A Marcelino Miyares, amigo entrañable, y veterano de Bahía de Cochinos
Hace 61 años, el 17 de abril de 1961, 1511 exiliados cubanos, entrenados y organizados por el gobierno de Estados Unidos, desembarcó en las solitarias playas de Bahía de Cochinos. Dos días y medio después, todo había terminado. El fracaso de la operación le costó al grupo invasor 118 muertos y 1,197 prisioneros, y a las milicias del gobierno revolucionario, 176 muertos y alrededor de 300 heridos. Trágico episodio del proceso político cubano que se inició mucho antes, la tarde del 31 de diciembre de 1958, horas antes de que el dictador Fulgencio Batista, su familia y un reducido grupo de sus colaboradores más cercanos se fugaran en dos aviones DC 3 con destino a República Dominicana.

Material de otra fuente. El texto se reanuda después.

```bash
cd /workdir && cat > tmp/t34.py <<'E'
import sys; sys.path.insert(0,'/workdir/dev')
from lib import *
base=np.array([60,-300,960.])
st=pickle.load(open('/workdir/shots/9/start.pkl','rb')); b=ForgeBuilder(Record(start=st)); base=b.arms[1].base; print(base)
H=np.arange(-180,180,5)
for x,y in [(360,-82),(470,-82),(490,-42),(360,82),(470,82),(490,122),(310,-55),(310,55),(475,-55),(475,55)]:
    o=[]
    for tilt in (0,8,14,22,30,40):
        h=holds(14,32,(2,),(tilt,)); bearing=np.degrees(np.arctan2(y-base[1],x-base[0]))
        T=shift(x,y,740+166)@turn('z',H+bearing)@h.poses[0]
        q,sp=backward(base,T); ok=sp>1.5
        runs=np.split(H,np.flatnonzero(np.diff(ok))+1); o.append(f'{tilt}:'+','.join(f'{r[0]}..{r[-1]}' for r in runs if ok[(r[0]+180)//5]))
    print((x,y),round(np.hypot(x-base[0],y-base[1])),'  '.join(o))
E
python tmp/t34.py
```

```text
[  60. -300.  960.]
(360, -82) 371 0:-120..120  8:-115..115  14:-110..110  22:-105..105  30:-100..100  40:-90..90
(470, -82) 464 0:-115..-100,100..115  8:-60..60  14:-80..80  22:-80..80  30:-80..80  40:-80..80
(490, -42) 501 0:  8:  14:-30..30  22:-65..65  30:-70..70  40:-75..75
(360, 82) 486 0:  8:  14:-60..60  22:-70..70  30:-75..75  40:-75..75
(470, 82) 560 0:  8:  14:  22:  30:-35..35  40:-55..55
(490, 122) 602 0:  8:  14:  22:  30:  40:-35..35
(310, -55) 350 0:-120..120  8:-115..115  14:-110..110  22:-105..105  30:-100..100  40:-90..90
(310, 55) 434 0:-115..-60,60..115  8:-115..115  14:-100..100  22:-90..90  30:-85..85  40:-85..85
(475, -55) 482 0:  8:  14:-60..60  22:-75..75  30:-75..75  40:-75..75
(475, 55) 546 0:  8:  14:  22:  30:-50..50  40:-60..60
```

¿El proyecto secreto de Fidel Castro?
Al revisar la documentación de la época, uno tiene la impresión de que Washington había seguido el desarrollo de la insurrección desatada por Fidel Castro con el asalto al cuartel Moncada, el 26 de julio de 1953, y su desembarco en el yate Granma el 2 de diciembre de 1956, con un elevado grado de imprecisión. Algo sí sabemos: en el Washington de entonces a nadie le cabía en la cabeza la idea de que lo que ocurría en Cuba, a solo 90 millas de Estados Unidos, fuera un suceso capaz de trascender sus límites geográficos y provocar profundos cambios políticos en el sur del continente. De ahí que solo fue el 18 de diciembre de 1958 cuando Allen Dulles, director general de la CIA, le advirtió al presidente Dwight Eisenhower de que un triunfo del movimiento revolucionario en Cuba podría provocar efectos contrarios a los intereses de Estados Unidos en la región.
Eisenhower quedó hondamente impresionado por la información que le daba Dulles. También sumamente molesto. ¿Por qué diablos nadie le había prevenido de los riesgos que se corrían si en efecto triunfaba la insurrección castrista en Cuba? Y así, a pesar de ser 31 de diciembre, se reunió esa tarde con Christian Herter, encargado de la Secretaría de Estado por enfermedad de su titular, el poderoso John Foster Dulles; su subsecretario para Asuntos Latinoamericanos, Roy Robottom; Gordon Gray y el general C. P. Cabell, director adjunto de la CIA. Y, por eso, después de examinar las medidas que podrían tomarse en esas últimas horas del año para impedir el ascenso de Castro al poder, aunque su decisión era del todo prematura y todavía infundada, Eisenhower planteó que ante esa eventual catástrofe que temía Dulles, se justificaba hasta una intervención militar directa de Estados Unidos en Cuba.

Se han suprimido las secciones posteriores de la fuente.